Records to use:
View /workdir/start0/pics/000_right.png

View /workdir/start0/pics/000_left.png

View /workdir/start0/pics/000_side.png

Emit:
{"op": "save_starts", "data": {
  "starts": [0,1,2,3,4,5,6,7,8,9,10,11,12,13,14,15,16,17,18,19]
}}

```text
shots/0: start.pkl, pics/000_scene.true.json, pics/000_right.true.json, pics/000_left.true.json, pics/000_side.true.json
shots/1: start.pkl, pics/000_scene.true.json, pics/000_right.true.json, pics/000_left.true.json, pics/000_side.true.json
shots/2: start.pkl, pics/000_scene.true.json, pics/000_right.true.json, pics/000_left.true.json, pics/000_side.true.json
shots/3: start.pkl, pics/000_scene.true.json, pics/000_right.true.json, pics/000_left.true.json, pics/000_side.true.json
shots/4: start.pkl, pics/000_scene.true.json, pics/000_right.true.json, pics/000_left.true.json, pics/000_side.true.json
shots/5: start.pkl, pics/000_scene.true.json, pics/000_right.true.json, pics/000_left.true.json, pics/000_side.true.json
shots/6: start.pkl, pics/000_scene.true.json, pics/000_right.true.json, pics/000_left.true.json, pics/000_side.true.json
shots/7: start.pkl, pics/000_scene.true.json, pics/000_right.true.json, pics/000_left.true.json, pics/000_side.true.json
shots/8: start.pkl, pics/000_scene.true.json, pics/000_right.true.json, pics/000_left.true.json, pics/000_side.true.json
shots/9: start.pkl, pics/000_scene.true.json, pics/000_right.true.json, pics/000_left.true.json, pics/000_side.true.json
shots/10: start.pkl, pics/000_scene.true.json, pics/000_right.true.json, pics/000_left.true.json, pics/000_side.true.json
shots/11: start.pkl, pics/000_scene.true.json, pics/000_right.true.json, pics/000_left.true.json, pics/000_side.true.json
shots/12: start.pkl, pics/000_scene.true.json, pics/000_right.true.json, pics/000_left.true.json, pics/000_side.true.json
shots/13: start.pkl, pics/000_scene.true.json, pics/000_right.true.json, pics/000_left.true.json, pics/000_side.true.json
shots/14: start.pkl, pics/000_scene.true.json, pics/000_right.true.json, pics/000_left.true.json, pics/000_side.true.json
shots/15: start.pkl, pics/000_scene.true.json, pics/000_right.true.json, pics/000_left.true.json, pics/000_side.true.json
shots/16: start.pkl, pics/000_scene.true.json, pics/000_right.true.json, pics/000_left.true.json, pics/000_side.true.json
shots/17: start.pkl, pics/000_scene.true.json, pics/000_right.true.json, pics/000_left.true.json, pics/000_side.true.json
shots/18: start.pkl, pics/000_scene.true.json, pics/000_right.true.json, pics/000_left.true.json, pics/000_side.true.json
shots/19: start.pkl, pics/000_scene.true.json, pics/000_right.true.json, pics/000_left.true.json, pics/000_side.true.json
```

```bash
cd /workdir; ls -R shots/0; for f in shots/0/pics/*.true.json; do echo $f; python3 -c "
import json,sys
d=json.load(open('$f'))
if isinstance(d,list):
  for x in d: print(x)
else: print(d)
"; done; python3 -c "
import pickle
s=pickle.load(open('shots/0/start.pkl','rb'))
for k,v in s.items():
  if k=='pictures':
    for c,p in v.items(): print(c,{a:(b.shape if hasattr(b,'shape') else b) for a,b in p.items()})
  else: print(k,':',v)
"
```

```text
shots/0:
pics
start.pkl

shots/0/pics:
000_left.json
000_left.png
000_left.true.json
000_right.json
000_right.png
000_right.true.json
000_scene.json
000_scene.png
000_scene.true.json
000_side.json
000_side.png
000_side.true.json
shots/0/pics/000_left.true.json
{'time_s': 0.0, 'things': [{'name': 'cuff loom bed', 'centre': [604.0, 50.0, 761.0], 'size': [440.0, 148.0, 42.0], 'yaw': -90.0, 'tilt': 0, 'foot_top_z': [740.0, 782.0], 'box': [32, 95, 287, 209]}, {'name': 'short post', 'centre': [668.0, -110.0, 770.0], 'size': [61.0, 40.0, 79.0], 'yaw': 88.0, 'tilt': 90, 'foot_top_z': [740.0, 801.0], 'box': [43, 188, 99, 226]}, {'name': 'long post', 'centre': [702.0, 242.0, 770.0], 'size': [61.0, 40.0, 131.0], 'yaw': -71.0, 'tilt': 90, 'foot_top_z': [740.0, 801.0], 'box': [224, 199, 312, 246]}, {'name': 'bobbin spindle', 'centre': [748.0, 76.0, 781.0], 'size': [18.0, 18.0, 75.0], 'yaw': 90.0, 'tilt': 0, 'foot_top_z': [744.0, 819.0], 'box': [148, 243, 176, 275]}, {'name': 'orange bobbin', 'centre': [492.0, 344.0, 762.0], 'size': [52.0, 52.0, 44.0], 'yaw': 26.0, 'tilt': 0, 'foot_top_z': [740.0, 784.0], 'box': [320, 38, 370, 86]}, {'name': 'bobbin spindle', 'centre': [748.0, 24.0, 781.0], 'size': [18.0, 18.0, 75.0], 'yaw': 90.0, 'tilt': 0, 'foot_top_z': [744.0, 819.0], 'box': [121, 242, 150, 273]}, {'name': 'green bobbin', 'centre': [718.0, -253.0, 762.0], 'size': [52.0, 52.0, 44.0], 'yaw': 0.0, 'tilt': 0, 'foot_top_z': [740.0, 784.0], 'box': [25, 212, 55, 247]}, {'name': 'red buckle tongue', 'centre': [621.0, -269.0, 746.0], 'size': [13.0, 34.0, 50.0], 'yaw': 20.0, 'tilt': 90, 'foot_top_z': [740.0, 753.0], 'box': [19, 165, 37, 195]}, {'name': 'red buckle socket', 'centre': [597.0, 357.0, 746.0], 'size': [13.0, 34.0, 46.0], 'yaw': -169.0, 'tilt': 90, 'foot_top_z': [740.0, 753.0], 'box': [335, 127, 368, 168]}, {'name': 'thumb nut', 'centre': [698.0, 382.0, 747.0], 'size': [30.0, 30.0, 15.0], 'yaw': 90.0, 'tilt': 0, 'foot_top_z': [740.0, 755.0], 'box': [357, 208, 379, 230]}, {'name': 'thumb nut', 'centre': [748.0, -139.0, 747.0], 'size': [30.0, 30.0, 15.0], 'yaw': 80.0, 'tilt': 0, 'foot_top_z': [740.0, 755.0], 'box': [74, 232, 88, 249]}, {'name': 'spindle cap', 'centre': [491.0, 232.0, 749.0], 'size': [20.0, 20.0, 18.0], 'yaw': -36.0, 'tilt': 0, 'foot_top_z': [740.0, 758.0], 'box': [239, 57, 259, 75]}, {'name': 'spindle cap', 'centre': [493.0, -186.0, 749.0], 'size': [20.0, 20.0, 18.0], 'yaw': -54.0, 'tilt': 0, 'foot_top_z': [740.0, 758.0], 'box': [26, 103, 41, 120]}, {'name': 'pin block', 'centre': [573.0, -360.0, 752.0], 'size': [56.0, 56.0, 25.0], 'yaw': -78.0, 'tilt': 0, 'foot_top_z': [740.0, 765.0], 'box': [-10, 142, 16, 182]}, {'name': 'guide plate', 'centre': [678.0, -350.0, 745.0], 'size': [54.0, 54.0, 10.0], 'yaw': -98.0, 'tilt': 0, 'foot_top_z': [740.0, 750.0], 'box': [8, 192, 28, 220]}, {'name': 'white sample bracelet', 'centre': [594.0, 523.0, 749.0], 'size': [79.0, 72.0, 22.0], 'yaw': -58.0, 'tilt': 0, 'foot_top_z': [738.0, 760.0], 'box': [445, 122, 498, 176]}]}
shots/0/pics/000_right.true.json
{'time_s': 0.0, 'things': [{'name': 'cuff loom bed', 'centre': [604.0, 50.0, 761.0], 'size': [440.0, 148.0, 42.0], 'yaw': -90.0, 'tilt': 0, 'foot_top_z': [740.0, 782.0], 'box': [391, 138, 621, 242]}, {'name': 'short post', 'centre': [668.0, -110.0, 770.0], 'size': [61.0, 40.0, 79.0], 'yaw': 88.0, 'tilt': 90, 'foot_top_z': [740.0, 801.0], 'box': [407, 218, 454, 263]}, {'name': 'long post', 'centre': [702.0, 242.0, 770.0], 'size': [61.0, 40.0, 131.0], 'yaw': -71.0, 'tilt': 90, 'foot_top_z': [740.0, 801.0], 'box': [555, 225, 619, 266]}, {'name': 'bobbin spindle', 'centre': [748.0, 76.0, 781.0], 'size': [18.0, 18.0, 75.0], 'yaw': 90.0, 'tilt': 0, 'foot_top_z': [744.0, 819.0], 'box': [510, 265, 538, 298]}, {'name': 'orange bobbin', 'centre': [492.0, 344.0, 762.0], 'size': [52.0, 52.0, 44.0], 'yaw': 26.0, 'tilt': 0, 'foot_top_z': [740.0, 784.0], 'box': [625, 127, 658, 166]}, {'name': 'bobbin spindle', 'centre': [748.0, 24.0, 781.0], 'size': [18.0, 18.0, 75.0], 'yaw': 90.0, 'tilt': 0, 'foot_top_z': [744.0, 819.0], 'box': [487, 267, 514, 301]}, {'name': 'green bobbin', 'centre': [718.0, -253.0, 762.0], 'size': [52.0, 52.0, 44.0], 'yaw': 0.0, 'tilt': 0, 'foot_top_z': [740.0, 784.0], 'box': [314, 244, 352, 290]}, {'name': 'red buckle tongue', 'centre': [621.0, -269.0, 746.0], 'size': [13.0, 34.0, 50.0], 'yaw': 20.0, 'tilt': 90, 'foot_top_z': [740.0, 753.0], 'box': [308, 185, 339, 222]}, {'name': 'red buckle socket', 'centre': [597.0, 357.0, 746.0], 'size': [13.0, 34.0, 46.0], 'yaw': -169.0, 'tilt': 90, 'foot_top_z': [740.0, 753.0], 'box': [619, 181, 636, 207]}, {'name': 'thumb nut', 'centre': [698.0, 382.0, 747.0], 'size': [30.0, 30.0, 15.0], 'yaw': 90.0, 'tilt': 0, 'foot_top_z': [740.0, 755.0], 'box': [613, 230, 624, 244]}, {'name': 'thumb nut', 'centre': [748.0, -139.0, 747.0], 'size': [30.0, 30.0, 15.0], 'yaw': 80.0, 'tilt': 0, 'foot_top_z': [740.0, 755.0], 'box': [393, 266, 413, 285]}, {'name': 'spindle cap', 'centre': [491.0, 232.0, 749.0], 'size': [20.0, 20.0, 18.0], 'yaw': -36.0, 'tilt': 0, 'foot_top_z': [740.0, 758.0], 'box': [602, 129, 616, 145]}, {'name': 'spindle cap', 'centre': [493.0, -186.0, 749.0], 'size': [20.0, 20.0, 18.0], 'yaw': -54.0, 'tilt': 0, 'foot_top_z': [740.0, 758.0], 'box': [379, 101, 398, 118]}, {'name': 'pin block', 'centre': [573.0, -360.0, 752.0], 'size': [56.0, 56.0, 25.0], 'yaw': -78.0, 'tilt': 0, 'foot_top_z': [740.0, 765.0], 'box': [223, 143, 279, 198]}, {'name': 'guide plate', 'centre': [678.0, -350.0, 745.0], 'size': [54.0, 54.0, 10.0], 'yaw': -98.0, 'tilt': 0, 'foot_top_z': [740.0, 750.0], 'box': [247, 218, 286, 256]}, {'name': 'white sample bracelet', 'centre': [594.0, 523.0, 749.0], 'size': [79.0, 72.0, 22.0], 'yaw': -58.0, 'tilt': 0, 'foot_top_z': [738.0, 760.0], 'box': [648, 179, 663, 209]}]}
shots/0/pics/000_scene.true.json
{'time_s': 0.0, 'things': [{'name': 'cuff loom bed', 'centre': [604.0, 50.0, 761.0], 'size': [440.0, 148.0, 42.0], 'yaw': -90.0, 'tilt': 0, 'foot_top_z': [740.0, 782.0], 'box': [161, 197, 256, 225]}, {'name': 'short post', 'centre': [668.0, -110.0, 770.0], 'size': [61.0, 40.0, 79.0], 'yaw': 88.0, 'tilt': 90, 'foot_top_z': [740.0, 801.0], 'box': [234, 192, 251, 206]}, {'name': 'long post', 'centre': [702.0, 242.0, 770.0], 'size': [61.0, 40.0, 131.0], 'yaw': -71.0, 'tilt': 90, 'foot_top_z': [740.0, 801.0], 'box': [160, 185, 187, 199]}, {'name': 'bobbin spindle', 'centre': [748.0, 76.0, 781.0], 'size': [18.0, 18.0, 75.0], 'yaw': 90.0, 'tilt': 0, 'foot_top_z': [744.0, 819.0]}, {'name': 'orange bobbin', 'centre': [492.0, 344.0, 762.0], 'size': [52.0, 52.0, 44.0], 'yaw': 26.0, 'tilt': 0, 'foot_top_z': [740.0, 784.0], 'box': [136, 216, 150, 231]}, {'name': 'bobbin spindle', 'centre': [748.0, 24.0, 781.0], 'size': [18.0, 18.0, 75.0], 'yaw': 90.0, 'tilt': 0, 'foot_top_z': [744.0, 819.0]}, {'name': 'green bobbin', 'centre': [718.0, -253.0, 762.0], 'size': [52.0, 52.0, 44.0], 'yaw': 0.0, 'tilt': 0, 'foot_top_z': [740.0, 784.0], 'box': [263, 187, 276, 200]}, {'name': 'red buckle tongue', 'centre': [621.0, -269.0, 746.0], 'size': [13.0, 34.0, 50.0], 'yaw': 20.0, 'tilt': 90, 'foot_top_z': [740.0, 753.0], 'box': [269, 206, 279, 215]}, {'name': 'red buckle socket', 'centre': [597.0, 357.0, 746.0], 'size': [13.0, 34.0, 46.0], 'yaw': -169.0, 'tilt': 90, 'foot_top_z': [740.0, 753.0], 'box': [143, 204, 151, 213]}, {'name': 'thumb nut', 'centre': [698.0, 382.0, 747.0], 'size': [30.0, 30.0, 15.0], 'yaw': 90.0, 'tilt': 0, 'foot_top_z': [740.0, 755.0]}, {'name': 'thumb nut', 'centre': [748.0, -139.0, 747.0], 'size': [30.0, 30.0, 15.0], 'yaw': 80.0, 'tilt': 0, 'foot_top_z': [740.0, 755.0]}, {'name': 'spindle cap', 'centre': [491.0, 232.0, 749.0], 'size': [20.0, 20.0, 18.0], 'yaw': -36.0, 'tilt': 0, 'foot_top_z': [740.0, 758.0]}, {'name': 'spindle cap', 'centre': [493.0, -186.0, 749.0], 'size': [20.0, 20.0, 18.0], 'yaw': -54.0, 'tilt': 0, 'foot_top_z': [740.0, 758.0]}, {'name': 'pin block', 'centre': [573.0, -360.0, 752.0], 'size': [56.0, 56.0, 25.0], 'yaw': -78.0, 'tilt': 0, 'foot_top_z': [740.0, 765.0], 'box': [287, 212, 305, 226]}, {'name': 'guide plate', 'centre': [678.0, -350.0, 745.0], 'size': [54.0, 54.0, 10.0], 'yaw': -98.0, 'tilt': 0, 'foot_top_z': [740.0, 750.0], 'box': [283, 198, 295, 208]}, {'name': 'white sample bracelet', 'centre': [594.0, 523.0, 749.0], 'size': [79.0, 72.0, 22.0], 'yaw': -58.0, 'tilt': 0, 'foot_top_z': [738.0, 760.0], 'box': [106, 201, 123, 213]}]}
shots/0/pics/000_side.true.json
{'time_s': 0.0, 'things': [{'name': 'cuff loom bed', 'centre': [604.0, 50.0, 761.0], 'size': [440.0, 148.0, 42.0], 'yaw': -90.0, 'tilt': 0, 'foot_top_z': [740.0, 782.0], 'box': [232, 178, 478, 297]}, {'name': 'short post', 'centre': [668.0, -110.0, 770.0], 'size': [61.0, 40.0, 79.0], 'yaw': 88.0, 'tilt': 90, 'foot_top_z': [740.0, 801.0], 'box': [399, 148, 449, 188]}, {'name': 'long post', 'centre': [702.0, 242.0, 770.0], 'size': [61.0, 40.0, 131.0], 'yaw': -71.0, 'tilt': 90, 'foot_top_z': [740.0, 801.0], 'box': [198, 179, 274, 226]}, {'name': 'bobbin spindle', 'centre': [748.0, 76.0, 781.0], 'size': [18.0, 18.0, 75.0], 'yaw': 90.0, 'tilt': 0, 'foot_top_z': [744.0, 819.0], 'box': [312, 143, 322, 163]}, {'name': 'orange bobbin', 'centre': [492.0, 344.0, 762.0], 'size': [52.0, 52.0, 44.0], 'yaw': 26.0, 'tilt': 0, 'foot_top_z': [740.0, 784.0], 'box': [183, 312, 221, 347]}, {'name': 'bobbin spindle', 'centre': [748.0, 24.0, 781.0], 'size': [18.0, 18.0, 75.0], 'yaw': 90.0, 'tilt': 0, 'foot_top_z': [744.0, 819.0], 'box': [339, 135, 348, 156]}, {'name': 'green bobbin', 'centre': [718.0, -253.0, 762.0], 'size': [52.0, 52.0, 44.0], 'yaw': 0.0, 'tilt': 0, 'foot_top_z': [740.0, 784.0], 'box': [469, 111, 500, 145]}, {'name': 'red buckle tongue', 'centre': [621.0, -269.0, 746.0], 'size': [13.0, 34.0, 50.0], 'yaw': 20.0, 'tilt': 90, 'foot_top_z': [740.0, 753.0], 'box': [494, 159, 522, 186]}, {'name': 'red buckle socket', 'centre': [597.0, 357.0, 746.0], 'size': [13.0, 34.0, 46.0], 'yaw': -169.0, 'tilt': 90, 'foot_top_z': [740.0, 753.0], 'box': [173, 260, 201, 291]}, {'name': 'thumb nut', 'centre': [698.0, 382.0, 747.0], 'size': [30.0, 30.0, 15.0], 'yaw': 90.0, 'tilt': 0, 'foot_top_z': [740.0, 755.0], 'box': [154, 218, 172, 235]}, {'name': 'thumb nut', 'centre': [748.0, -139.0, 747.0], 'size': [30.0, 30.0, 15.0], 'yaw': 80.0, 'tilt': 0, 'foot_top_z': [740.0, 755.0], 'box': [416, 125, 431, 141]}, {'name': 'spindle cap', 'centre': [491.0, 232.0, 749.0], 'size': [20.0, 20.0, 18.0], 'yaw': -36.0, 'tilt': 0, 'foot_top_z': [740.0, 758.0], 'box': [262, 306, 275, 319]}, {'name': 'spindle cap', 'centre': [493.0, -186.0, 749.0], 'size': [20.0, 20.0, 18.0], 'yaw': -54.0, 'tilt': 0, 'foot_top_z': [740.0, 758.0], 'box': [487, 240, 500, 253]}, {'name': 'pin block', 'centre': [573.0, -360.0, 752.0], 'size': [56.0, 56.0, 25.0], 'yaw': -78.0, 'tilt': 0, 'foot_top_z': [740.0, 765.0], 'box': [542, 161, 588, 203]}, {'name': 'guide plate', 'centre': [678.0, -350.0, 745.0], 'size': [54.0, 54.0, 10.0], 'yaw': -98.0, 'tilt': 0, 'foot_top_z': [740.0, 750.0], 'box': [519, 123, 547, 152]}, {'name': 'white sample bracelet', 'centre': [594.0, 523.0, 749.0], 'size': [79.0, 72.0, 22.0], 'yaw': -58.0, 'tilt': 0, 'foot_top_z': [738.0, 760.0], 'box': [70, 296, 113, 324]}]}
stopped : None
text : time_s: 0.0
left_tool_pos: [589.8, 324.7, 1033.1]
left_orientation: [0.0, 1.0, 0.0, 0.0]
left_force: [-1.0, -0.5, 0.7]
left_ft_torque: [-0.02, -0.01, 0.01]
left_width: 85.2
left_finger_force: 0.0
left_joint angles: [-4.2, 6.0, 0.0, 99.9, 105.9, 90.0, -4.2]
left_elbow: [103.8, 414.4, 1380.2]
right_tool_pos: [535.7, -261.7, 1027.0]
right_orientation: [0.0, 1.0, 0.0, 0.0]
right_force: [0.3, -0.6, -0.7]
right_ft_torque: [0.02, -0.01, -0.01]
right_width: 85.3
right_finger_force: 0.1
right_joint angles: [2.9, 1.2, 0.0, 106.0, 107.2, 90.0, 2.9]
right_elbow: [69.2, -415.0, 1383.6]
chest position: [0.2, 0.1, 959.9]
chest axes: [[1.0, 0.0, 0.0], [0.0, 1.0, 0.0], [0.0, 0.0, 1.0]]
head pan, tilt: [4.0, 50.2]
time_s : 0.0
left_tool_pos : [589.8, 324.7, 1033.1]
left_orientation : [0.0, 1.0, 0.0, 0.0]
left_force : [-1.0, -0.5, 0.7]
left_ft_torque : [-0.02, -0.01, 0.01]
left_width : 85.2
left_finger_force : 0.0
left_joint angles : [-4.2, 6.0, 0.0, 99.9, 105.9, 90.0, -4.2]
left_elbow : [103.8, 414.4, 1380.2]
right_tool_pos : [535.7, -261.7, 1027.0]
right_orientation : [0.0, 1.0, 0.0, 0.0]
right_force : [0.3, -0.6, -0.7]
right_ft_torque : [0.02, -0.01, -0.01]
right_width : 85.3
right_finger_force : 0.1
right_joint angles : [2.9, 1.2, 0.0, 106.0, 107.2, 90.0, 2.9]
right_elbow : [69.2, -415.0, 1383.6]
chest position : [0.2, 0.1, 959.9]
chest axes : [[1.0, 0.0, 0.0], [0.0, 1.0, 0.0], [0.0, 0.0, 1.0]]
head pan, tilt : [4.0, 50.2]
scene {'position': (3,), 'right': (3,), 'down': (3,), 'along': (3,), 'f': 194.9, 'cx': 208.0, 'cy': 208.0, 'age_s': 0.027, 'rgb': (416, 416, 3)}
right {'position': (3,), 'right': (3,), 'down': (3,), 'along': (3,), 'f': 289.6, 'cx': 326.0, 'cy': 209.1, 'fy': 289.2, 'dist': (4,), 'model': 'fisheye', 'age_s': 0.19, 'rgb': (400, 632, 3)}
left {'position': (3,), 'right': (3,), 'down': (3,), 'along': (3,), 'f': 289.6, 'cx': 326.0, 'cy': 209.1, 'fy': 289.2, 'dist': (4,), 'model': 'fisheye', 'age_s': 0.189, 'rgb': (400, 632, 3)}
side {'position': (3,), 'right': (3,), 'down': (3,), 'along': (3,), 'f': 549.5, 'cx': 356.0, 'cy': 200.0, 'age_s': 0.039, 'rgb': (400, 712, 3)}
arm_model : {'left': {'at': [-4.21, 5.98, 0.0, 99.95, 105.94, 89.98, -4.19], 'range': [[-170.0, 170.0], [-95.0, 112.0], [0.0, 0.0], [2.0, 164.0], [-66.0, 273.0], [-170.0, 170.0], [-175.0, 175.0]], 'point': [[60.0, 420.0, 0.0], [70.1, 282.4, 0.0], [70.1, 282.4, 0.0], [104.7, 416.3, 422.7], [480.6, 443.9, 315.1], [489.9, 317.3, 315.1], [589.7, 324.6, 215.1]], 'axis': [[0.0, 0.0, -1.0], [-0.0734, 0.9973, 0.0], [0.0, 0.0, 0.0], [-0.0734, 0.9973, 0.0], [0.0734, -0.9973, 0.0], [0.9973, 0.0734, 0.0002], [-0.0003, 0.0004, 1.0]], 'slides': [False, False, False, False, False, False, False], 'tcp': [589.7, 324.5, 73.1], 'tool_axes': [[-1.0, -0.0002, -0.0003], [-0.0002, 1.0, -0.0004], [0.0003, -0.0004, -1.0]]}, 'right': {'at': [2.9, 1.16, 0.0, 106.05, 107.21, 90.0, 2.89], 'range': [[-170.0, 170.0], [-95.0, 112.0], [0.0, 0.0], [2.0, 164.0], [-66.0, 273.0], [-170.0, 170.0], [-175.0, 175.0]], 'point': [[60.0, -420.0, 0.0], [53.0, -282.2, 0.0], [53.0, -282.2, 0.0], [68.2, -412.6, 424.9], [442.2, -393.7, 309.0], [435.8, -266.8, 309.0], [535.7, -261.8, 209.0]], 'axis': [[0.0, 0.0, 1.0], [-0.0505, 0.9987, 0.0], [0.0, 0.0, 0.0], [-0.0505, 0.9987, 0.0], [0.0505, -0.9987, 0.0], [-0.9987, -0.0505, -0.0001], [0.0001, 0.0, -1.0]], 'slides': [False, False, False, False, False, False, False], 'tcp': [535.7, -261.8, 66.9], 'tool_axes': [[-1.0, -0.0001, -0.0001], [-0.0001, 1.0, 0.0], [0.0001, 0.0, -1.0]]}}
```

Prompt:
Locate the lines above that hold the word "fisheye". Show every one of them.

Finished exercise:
right {'position': (3,), 'right': (3,), 'down': (3,), 'along': (3,), 'f': 289.6, 'cx': 326.0, 'cy': 209.1, 'fy': 289.2, 'dist': (4,), 'model': 'fisheye', 'age_s': 0.19, 'rgb': (400, 632, 3)}
left {'position': (3,), 'right': (3,), 'down': (3,), 'along': (3,), 'f': 289.6, 'cx': 326.0, 'cy': 209.1, 'fy': 289.2, 'dist': (4,), 'model': 'fisheye', 'age_s': 0.189, 'rgb': (400, 632, 3)}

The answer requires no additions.